Represents a keen, personal look at the difficulties of growing up gay in a heterosexual world.
In portraying romance, the film transcends its homosexual themes, while at the same time celebrating them.
Reminds me of some of Jonathan Demme's early movies, where ordinary people are celebrated for their eccentricities but not condescended to.
Audience Reviews for Beautiful Thing
I'm going to hold off on providing a higher rating for this film which probably deserves it solely for the touching nature of the two leads and how they interact with one another. What loses the film points is unlikelihood of the eventual acceptance of the couple and a plodding side story that adds nothing to the central picture other than minutes.
Touching film with quite capable actors. As an American, however, I must say that it was often difficult to follow the dialogue due to the thick accents and use of unfamiliar British slang. Despite this difficulty, I would recommend this movie highly to an American looking for a well-done, meaningful LGBT film.

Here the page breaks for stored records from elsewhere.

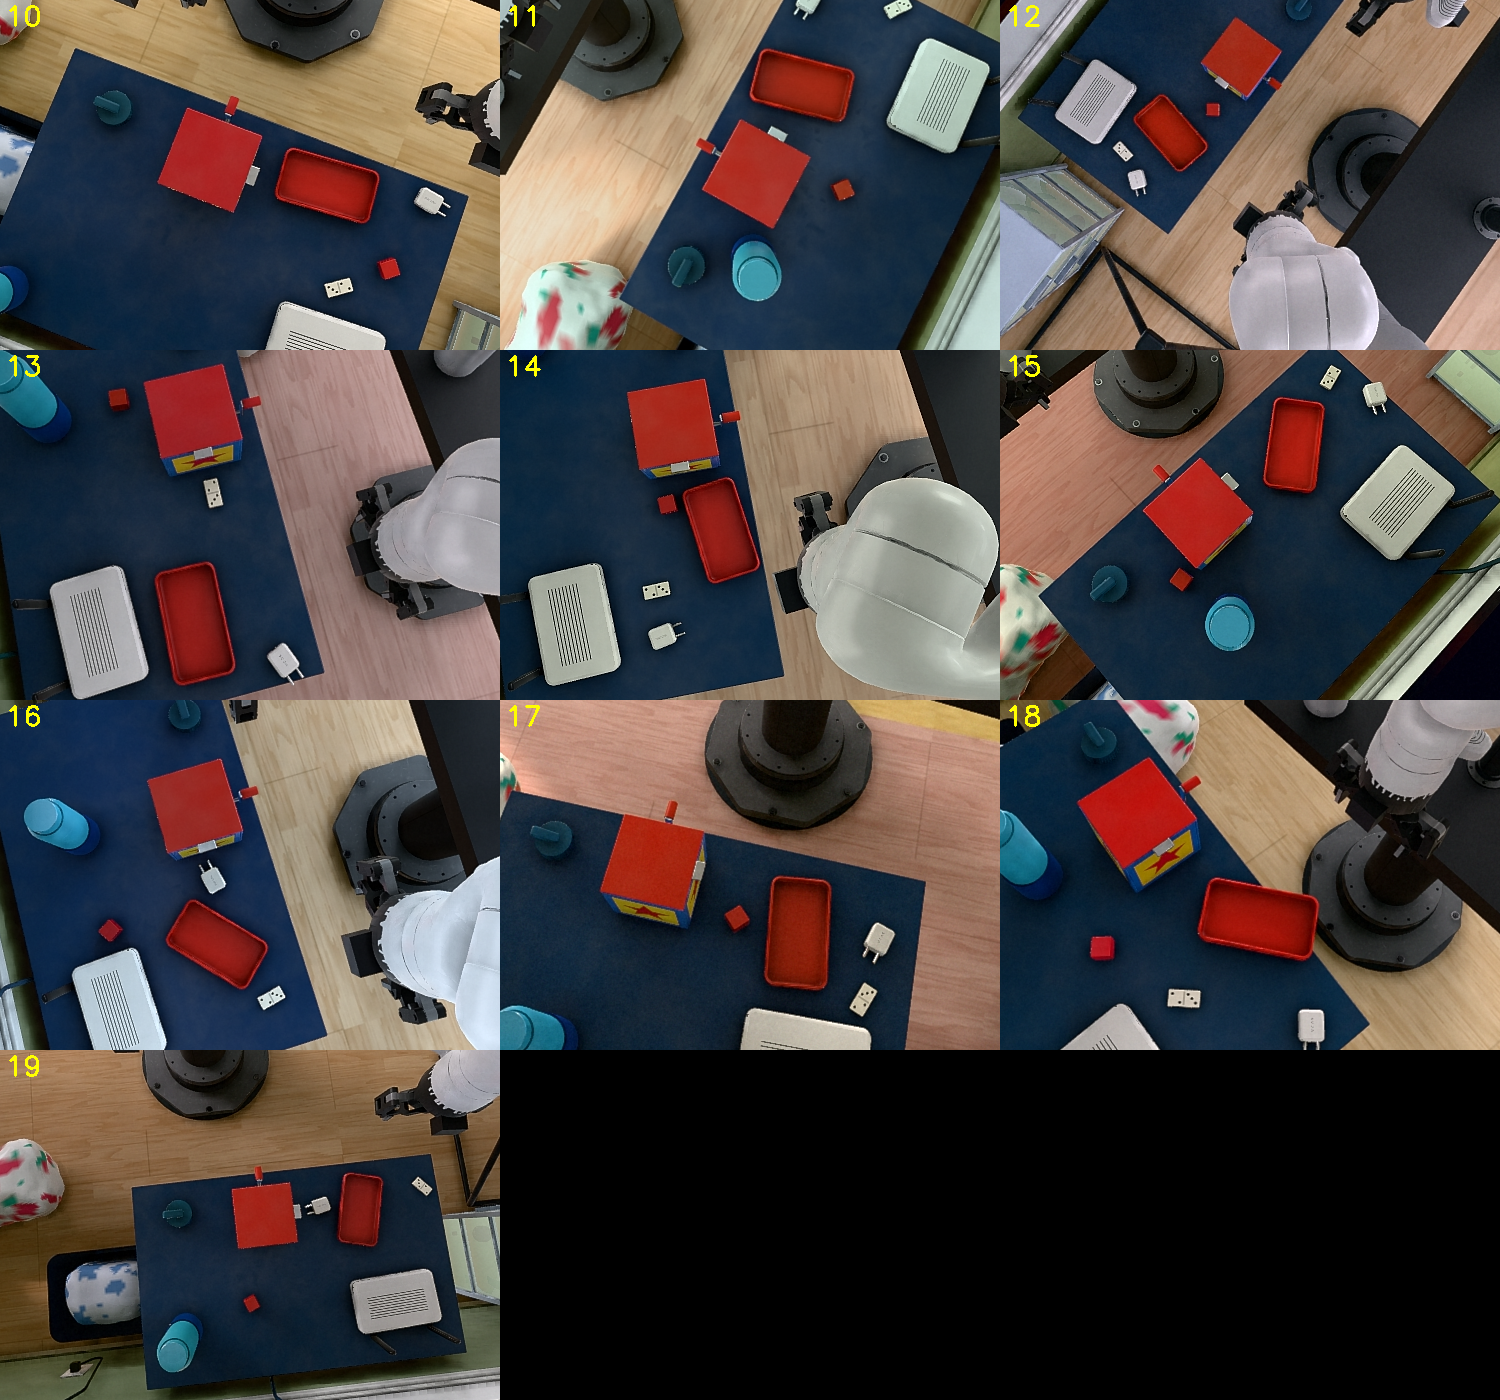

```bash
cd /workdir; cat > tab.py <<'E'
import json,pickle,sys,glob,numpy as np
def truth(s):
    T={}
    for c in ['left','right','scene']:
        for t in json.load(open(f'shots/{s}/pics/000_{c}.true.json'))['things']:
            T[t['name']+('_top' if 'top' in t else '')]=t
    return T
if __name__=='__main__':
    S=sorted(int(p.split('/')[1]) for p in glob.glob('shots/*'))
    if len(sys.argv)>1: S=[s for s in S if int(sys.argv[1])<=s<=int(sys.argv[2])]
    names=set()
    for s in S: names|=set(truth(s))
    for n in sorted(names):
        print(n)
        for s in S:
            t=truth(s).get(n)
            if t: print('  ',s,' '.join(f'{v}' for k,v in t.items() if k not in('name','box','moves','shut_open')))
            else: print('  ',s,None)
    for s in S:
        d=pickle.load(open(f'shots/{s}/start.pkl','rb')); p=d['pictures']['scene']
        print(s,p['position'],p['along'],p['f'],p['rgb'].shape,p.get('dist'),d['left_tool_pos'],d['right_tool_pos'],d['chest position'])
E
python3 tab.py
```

It's a sweet coming of age tale. Set in 1995 it was great to see in the background some Batman Forever candy holders. I used to have these and they were coooool. Anyway the film deals with its subject splendidly and avoids cliche, however as a byproduct of this it also seems to avoid any real conflict. Though it is good to see a guy bullied who isn't bothered by it. Ben Daniels is brilliant as the caring but clueless Tony but the real stand out is Tameka Empson as the Mama Cass obsessed youth. She lights up the screen and steals every moment she's in. A nice script that fashions its scenarios via realistic set-ups although the end dance is a BIT much.